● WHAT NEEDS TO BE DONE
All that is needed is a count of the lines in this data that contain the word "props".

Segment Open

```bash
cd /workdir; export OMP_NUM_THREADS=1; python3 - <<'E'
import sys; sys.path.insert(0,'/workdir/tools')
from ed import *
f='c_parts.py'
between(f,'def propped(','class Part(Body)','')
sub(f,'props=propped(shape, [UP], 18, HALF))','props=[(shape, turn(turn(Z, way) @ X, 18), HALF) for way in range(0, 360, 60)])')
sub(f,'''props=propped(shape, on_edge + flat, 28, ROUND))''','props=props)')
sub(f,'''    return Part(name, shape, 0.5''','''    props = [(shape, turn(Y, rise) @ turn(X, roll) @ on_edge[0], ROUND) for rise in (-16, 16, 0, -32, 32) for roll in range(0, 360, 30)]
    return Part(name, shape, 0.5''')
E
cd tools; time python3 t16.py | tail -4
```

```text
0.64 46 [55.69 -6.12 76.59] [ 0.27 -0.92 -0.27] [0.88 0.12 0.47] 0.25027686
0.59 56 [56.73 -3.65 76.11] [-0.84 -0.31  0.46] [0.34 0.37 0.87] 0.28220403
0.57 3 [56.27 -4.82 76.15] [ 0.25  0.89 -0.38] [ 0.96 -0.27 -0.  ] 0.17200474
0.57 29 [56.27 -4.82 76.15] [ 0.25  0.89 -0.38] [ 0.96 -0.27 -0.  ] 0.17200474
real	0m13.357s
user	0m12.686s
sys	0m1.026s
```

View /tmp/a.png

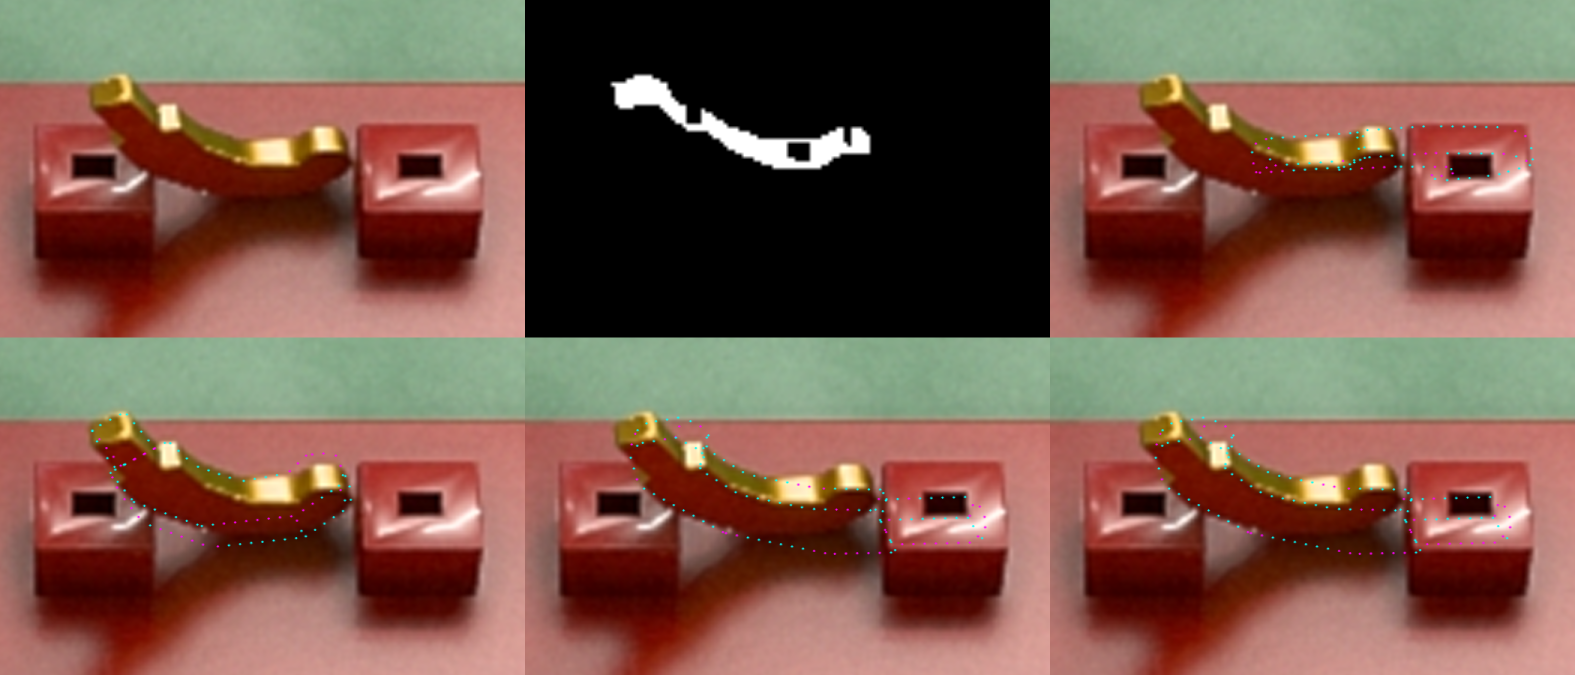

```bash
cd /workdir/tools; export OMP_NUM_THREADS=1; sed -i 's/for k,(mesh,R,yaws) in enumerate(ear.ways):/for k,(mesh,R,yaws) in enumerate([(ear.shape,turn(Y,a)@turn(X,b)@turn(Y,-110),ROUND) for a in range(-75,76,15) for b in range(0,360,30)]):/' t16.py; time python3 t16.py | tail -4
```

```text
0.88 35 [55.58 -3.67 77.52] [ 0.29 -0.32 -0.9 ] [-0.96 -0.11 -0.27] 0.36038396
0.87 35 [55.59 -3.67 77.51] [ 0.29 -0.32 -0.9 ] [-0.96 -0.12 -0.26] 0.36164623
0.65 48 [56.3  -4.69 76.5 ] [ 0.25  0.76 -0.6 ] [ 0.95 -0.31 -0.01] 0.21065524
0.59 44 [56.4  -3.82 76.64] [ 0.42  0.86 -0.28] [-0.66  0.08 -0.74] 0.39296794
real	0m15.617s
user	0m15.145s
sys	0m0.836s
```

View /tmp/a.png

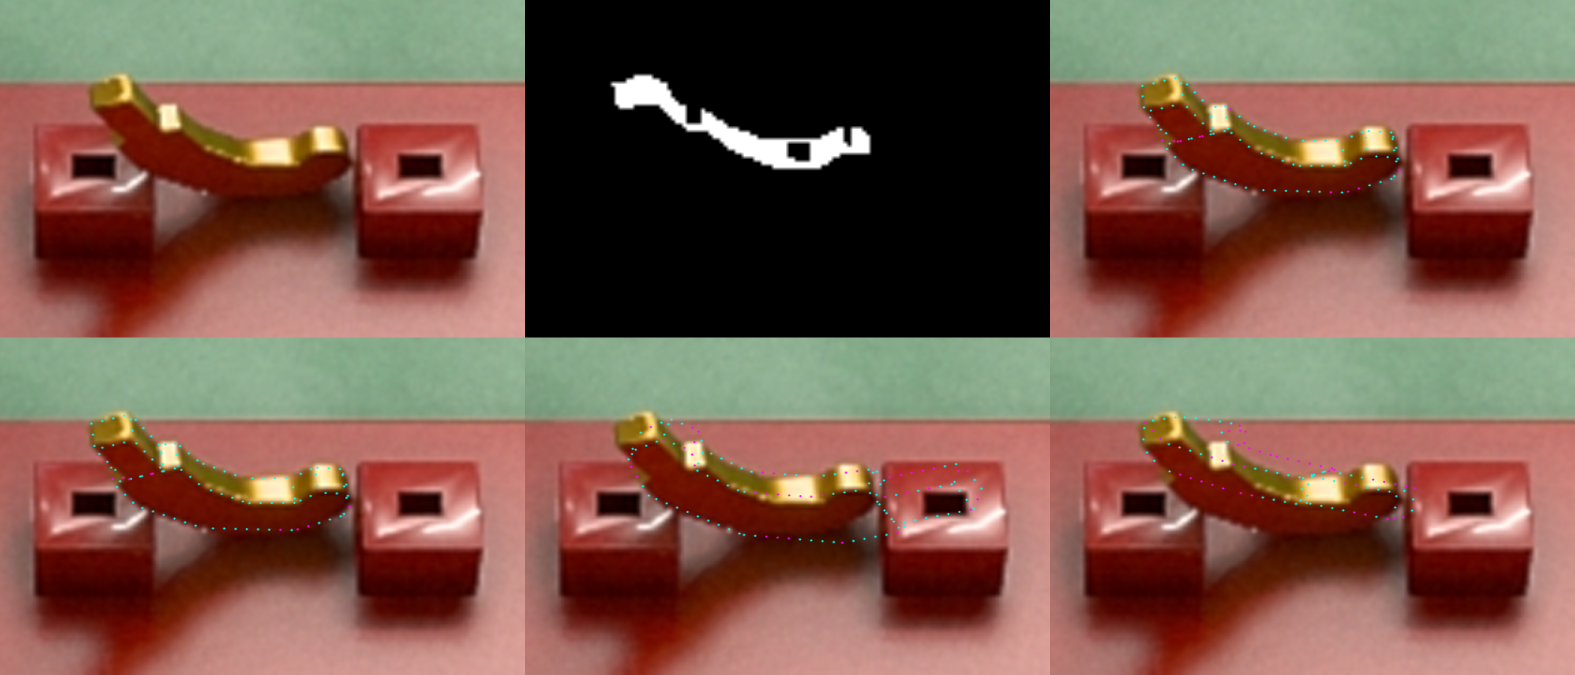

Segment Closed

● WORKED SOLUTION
3